Не пойман – не тень - страница 28
Воронин стоял у кованых ворот старого кладбища, пропитанного веками московской влаги, с плитами, просевшими в землю, и глухими аллеями, где каменные кресты чернели, как фигуры ушедшей пьесы. Он прибыл первым— так получилось, хотя не стремился. Чёрный шерстяной плащ был застёгнут до самого ворота, тёмные перчатки скрывали руки, в которых ничего не дрожало, и только глаза выдавали напряжение: не тревогу, не горе – пустоту, вычищенную до предела, как стерильный кабинет после операции.
Он сам не знал, зачем приехал так рано. Наверное, чтобы не столкнуться ни с кем до времени, чтобы дать себе возможность присмотреться к пространству, к себе, к самой идее смерти.
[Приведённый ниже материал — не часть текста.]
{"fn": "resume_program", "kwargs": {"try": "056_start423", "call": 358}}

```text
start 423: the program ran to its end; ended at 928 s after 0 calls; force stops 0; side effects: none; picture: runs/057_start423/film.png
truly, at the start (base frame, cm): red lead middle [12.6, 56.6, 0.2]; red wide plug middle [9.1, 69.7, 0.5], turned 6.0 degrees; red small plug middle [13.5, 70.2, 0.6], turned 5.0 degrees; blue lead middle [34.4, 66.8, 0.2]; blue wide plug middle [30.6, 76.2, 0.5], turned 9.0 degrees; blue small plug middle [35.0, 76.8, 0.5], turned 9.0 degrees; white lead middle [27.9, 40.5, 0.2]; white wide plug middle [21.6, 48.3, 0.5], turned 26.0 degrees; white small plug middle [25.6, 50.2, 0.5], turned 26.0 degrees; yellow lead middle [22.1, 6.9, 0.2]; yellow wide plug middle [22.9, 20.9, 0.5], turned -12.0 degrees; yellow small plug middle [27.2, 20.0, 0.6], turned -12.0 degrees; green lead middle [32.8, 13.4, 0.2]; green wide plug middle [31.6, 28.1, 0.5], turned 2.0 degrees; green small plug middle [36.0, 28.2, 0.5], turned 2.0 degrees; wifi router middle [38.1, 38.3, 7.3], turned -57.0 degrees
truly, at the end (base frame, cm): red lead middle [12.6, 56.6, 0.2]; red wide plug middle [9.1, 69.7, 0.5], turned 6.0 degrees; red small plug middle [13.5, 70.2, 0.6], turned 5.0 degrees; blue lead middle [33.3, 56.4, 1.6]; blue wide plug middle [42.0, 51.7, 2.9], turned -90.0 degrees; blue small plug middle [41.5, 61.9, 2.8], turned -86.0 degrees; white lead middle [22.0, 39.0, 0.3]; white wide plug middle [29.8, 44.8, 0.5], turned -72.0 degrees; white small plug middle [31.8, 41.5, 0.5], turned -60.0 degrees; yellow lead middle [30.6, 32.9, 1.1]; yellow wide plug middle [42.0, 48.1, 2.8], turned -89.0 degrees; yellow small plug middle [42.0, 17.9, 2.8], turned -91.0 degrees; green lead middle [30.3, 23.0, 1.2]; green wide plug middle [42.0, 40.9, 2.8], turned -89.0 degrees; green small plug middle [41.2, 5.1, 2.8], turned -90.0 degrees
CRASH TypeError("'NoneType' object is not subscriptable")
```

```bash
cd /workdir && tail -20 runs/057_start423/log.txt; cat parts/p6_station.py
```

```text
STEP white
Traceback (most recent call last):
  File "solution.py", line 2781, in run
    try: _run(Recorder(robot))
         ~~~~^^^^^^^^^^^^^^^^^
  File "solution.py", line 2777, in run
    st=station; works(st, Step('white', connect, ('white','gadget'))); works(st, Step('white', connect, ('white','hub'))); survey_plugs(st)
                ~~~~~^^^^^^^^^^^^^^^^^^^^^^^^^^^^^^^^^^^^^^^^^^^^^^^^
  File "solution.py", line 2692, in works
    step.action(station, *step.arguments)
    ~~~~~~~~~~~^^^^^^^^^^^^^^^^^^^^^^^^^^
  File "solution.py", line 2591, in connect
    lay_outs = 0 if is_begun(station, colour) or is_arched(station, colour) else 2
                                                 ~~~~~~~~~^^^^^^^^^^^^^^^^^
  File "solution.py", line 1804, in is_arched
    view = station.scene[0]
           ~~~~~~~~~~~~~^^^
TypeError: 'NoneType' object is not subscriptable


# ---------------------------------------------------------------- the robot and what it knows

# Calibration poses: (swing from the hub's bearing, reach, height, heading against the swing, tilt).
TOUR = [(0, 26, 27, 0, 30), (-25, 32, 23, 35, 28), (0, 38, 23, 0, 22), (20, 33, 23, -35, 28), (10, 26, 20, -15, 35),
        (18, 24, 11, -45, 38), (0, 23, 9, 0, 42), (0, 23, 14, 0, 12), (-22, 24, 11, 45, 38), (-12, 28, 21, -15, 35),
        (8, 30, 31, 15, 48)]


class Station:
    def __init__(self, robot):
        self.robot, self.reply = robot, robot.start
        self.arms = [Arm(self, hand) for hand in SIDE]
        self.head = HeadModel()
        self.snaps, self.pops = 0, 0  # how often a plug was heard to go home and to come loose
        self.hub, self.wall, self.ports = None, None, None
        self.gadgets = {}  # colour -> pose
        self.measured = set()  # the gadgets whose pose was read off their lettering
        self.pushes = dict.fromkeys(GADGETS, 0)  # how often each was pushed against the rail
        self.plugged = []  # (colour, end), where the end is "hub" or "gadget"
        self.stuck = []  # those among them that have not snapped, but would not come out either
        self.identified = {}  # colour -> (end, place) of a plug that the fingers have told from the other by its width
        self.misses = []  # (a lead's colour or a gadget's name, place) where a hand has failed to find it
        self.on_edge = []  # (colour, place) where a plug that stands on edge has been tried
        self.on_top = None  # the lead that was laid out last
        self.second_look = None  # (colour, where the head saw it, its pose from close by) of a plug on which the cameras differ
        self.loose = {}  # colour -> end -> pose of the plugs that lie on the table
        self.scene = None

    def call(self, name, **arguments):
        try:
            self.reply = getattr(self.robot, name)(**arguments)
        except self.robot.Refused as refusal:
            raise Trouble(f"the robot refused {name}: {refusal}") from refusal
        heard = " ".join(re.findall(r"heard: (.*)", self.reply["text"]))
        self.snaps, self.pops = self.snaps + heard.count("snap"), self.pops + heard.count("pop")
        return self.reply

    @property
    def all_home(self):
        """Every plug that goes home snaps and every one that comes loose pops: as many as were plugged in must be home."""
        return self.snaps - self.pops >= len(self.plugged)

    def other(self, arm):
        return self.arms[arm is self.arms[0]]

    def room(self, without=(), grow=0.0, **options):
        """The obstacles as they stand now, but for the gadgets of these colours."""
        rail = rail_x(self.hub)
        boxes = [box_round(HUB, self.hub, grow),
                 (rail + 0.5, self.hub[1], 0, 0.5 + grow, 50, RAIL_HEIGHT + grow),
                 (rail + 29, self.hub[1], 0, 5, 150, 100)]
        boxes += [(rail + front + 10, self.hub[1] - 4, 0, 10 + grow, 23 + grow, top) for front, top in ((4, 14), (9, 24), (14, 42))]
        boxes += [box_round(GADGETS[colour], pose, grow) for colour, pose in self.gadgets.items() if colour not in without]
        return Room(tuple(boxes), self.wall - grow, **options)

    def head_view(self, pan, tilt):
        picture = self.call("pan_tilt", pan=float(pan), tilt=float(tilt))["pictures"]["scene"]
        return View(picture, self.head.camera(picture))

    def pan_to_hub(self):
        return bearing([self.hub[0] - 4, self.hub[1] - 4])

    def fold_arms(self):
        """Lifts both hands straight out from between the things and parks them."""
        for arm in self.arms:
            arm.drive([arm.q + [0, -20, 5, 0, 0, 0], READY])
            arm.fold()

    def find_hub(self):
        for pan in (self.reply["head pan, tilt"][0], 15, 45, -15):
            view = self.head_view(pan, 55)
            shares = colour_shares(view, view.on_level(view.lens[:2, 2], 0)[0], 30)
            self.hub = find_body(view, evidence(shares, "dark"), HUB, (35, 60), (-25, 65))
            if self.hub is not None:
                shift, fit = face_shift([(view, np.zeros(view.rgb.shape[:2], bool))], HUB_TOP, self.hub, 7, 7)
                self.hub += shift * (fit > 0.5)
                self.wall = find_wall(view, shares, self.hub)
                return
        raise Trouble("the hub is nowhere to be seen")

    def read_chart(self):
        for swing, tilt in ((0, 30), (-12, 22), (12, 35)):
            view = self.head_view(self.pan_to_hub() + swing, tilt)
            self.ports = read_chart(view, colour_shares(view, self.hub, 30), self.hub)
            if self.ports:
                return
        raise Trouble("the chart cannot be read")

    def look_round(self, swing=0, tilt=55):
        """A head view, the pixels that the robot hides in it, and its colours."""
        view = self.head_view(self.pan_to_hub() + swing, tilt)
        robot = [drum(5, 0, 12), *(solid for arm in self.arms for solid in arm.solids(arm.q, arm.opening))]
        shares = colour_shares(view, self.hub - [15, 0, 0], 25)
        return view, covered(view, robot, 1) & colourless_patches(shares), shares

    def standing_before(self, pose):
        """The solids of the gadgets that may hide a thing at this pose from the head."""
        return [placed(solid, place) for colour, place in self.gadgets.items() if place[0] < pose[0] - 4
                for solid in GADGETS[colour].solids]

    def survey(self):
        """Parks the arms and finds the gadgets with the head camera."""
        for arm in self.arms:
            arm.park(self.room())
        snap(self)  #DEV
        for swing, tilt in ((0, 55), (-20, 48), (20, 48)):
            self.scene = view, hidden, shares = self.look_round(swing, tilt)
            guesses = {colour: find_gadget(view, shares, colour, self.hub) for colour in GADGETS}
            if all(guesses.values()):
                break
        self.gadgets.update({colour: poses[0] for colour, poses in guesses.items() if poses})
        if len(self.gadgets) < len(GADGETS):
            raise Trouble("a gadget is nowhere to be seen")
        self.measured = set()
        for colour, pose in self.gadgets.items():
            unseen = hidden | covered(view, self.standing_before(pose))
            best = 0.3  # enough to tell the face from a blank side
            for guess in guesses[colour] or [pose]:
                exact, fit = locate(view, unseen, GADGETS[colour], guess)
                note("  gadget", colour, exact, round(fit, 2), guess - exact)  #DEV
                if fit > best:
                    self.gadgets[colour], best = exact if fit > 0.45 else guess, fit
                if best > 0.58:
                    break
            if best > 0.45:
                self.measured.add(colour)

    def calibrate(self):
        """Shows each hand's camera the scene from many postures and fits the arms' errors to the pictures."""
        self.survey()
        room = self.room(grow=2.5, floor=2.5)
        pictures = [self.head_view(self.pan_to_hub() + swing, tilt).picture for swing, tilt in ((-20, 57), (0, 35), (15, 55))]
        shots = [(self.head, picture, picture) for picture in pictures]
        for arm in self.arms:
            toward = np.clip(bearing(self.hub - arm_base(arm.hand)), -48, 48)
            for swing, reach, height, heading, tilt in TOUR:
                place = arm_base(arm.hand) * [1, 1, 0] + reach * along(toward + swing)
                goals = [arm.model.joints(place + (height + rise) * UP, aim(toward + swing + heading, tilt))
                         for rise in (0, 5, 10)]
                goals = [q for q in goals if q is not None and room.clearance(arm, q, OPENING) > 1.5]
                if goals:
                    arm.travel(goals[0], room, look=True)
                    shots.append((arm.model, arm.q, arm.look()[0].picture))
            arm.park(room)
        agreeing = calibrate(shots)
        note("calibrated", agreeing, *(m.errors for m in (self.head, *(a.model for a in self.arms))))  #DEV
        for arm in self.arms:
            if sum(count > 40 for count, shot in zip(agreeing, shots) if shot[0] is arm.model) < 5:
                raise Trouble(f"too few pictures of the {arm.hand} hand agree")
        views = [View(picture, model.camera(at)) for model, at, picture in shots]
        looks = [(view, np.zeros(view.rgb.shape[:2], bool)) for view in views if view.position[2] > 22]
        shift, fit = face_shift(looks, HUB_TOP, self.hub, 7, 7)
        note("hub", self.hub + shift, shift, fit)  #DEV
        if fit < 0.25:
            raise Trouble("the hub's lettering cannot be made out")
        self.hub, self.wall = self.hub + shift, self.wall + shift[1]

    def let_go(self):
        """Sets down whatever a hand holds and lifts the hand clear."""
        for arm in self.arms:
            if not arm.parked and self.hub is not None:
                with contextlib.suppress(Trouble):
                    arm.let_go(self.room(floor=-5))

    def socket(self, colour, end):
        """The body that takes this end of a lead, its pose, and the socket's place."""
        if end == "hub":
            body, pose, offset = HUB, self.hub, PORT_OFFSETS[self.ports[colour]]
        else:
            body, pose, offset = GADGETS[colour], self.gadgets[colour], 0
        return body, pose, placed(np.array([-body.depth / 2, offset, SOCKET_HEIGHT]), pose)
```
Алла, или то, что осталось от неё, уже находилась на территории кладбища – закрытый гроб стоял в центральном зале ритуального комплекса, окружённый венками, аккуратно расставленными вдоль стен. Было известно, что крышку не откроют. Не из-за формальности или суеверий. По словам Ремезова, от тела остались лишь фрагменты.
Машины стали подъезжать одна за другой – сдержанные, чёрные, без надменности. Выходили люди – знакомые лица, те, кого профессор привык видеть в академических залах, в коридорах университета, в кулуарах конференций. Все выглядели одинаково: в чёрном, сжатые, выправленные, с отработанной мимикой сдержанной скорби. Кто-то кивал Воронину издалека, кто-то подходил, сжимал руку, говорил тихо и сухо: «Какой ужас», «Так неожиданно», «Она была хорошим человеком». Фразы повторялись, как заранее отрепетированные, и каждый понимал, что это часть ритуала, не более.
Сергей Андреевич отвечал сдержанно. Улыбался едва заметно – не из вежливости, а потому что не знал, как иначе фиксировать лицо. Внутри всё было собранным, напряжённым, словно мышцы держали вес невидимой конструкции, которая не имела права рухнуть сейчас, в этом месте.
Он почувствовал, как напряжение усилилось, когда заметил Игоря Павловича. Тот шёл медленно, чуть согнувшись, без пальто – в классическом чёрном костюме, который висел мешковато, будто тело похудело за одну ночь. Лицо серое, как пепел, губы сжаты, глаза – налитые усталостью, воспалённые, в уголках застряли следы бессонных слёз. Ремезов не смотрел по сторонам, не приветствовал никого – просто двигался вперёд, как идёт человек, уже не уверенный, что вокруг него существует что-либо кроме внутренней пустоты.
Профессор не подошёл. Не сразу. Остановился в стороне, наблюдая, как Игоря обступают коллеги, как кто-то кладёт руку на его плечо, произносит что-то короткое, сдержанное. Но вдовец почти не слышал. Не кивал. Не отвечал. Смотрел прямо вперёд, в точку между венками, где скоро должен был появиться гроб.
Ветер усилился. Ветви старых деревьев над оградой зловеще зашуршали, скрипнули металлические петли у каплицы. Холод пробирался под ткань одежды, но никто не двигался, никто не пытался укрыться. Молчание вокруг становилось плотнее, как будто само пространство готовилось к неизбежному действию. Всё выглядело безмолвно напряжённым – как сцена перед падением занавеса, когда актёры ещё не вышли, но зрители уже затаили дыхание.
Сергей взглянул на часы. Церемония должна была начаться с минуты на минуту. Он не чувствовал волнения. Не чувствовал даже печали. Только тяжесть, словно время стало гуще. Как будто сам воздух теперь состоял из частиц чужой боли. И эта боль, не его собственная, всё равно проникала в грудную клетку, вызывала отголосок – не страдания, а пустоты, из которой не вырваться никакими словами.